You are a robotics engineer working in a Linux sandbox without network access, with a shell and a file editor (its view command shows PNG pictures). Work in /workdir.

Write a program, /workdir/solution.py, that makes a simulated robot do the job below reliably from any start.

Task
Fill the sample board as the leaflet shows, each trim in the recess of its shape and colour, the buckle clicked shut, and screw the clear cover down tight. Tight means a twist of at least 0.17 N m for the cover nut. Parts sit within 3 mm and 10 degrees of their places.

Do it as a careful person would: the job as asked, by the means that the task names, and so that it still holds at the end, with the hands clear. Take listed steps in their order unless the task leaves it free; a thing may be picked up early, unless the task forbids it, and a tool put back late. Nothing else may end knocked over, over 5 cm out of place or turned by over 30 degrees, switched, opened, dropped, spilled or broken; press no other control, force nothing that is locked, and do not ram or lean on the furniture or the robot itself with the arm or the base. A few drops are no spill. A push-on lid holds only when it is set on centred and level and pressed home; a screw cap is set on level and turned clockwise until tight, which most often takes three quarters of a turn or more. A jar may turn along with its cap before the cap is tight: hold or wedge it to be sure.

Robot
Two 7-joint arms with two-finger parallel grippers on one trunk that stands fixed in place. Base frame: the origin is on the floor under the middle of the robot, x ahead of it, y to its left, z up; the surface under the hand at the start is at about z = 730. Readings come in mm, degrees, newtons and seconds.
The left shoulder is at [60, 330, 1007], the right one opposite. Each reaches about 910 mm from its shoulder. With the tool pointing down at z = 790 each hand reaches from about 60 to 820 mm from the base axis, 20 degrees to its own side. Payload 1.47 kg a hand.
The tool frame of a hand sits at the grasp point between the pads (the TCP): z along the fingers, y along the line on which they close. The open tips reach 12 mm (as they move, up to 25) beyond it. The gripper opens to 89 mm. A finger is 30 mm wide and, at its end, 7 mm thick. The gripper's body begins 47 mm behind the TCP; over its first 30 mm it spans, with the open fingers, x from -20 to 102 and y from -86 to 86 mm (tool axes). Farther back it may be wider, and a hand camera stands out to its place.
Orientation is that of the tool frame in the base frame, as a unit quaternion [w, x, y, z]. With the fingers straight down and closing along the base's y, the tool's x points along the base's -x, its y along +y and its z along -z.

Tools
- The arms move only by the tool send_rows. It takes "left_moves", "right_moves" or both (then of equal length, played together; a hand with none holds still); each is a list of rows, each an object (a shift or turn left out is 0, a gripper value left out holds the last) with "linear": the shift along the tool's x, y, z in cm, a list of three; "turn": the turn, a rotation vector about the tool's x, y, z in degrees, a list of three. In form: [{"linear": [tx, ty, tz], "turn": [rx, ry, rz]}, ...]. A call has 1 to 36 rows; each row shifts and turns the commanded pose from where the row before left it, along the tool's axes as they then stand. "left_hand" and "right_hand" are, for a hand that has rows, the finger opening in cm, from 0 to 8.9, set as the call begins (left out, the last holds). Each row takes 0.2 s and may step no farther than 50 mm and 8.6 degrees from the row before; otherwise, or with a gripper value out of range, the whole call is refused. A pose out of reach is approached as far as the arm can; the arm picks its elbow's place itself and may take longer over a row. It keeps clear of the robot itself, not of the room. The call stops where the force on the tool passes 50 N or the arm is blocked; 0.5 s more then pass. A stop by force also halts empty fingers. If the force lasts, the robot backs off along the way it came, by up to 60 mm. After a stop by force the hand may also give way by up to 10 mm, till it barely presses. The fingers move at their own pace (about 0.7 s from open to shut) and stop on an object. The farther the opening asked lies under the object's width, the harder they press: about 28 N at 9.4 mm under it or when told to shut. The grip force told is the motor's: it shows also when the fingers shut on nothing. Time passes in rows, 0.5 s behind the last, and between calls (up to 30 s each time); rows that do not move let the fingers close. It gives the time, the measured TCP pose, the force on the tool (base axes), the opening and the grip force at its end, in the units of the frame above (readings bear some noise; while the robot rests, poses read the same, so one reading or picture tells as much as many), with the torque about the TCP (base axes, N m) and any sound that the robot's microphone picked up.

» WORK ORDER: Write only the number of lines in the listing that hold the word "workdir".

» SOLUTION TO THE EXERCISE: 2